Jacob Engstrom
Heinrich Schliemann Fellowship
University of Cincinnati
Research Topic: Diachronic Patterns of Collapse, Social System Rejection, and Human Ecological Adaptation on the Bronze Age Greek Mainland
Jacob Engstrom is a PhD candidate specializing in Bronze Age Archaeology at the University of Cincinnati. For the 2024-25 academic year, Jacob is the Heinrich Schliemann Fellow at the School. His dissertation project, "Aegean Marine Style: A Social and Contextual Analysis of Production, Distribution, and Consumption," is a comprehensive contextual analysis of Marine Style pottery and related media throughout the Aegean. In general, his research focuses on social change, cultural resilience, regional variation, and transcultural interactions and cultural entanglements in Aegean prehistory, as well as archaeological archives and the intellectual and political history of archaeology in the Aegean.

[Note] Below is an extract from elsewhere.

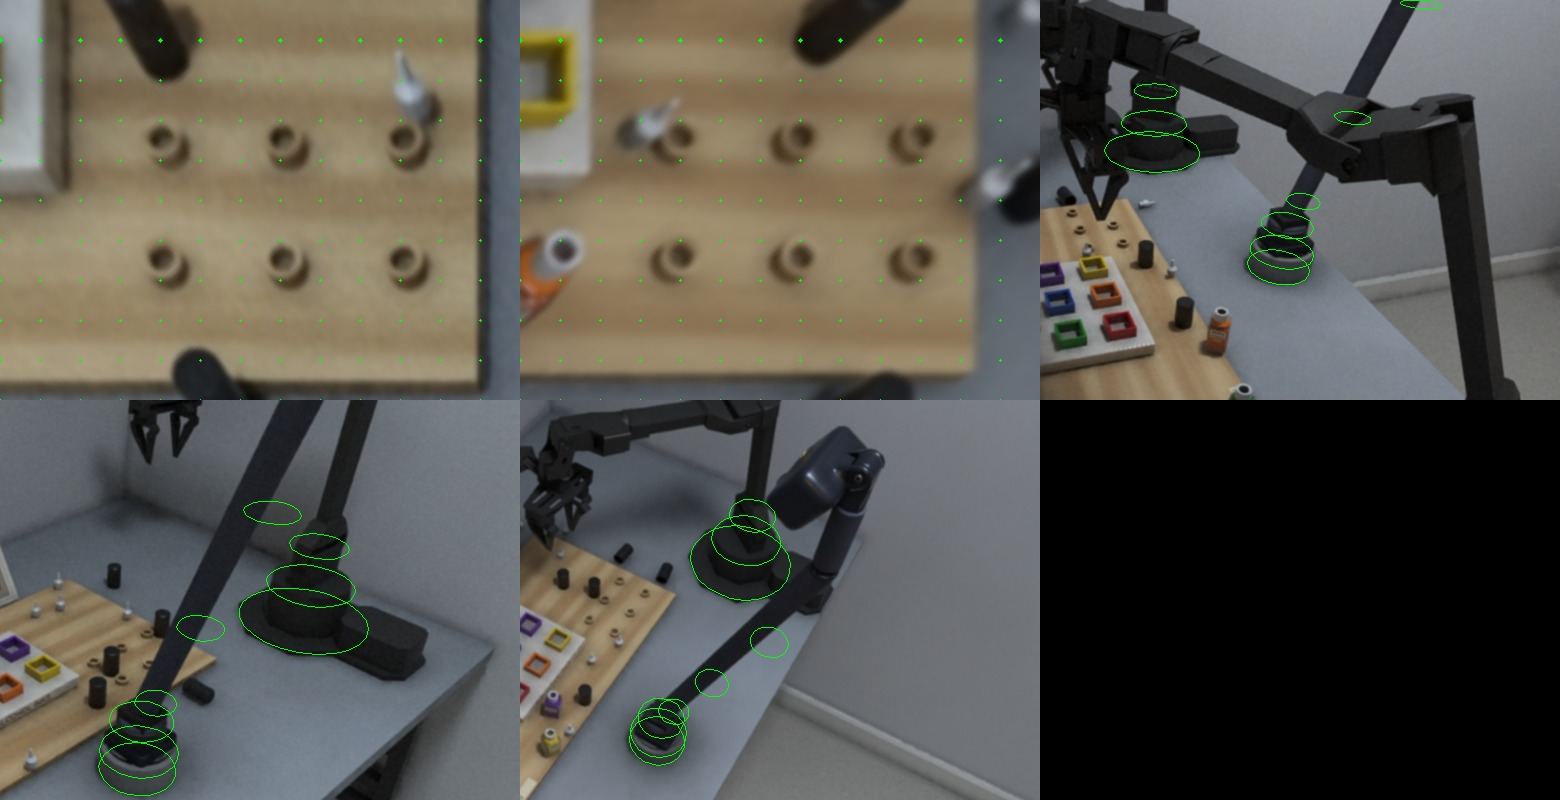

Jacob has worked as an excavation supervisor with the Palace of Nestor Excavations at Pylos, the Eastern Boeotia Archaeological Project at Ancient Eleon, and the Olynthos Project. He has also assisted with pottery study at Ayia Irini, Kea. Recent research includes an article forthcoming in Hesperia on an incised warrior stele from Ayia Irini and a chapter on the role of archives in writing critical histories of archaeology through a case study on Carl Blegen's excavations at Troy.